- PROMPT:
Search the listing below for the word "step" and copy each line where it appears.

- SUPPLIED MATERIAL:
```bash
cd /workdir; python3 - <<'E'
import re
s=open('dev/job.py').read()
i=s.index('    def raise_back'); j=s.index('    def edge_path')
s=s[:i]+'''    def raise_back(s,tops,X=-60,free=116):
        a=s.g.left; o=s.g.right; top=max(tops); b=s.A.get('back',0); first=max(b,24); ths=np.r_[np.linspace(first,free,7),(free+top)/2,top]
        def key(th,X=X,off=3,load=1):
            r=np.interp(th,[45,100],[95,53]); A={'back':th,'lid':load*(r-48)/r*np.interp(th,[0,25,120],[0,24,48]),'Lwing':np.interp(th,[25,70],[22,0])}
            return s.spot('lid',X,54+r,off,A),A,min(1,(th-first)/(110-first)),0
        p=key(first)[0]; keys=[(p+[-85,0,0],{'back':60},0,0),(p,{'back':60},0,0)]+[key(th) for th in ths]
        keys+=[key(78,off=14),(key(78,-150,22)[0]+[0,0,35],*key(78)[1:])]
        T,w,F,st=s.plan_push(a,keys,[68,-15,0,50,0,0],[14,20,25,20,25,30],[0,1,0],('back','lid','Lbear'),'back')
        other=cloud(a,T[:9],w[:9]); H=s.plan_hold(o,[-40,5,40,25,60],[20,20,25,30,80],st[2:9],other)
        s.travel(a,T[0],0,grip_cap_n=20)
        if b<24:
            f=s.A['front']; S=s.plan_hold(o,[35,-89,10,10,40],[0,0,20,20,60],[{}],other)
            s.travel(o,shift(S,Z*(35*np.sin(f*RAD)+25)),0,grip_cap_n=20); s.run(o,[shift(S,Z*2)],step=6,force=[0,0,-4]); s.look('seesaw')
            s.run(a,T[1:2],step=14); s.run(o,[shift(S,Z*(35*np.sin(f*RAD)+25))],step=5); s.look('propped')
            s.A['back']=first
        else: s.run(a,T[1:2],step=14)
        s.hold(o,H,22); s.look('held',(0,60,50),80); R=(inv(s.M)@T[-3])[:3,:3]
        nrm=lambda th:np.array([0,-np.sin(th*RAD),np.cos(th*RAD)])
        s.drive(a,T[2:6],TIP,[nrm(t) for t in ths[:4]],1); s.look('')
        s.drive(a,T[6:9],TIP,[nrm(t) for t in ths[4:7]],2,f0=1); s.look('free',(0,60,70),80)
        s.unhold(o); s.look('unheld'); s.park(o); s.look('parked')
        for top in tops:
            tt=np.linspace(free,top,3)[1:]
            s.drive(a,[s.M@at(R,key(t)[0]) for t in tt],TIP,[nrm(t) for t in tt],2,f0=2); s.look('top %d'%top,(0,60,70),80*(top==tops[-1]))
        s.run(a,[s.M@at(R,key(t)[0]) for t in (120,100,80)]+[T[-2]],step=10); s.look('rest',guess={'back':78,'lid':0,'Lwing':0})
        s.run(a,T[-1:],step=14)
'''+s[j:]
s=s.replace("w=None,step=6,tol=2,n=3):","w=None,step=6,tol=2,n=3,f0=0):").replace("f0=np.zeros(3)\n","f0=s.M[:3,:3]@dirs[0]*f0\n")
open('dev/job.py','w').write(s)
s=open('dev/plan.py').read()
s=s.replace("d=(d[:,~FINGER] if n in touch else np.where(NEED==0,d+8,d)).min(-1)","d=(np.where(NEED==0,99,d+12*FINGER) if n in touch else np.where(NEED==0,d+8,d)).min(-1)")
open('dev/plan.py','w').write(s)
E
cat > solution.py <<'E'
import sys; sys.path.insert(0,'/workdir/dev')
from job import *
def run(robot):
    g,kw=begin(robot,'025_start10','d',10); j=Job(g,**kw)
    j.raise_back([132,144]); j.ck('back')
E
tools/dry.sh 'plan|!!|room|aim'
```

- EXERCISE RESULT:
            s.travel(o,shift(S,Z*(35*np.sin(f*RAD)+25)),0,grip_cap_n=20); s.run(o,[shift(S,Z*2)],step=6,force=[0,0,-4]); s.look('seesaw')
            s.run(a,T[1:2],step=14); s.run(o,[shift(S,Z*(35*np.sin(f*RAD)+25))],step=5); s.look('propped')
        else: s.run(a,T[1:2],step=14)
        s.run(a,[s.M@at(R,key(t)[0]) for t in (120,100,80)]+[T[-2]],step=10); s.look('rest',guess={'back':78,'lid':0,'Lwing':0})
        s.run(a,T[-1:],step=14)
s=s.replace("w=None,step=6,tol=2,n=3):","w=None,step=6,tol=2,n=3,f0=0):").replace("f0=np.zeros(3)\n","f0=s.M[:3,:3]@dirs[0]*f0\n")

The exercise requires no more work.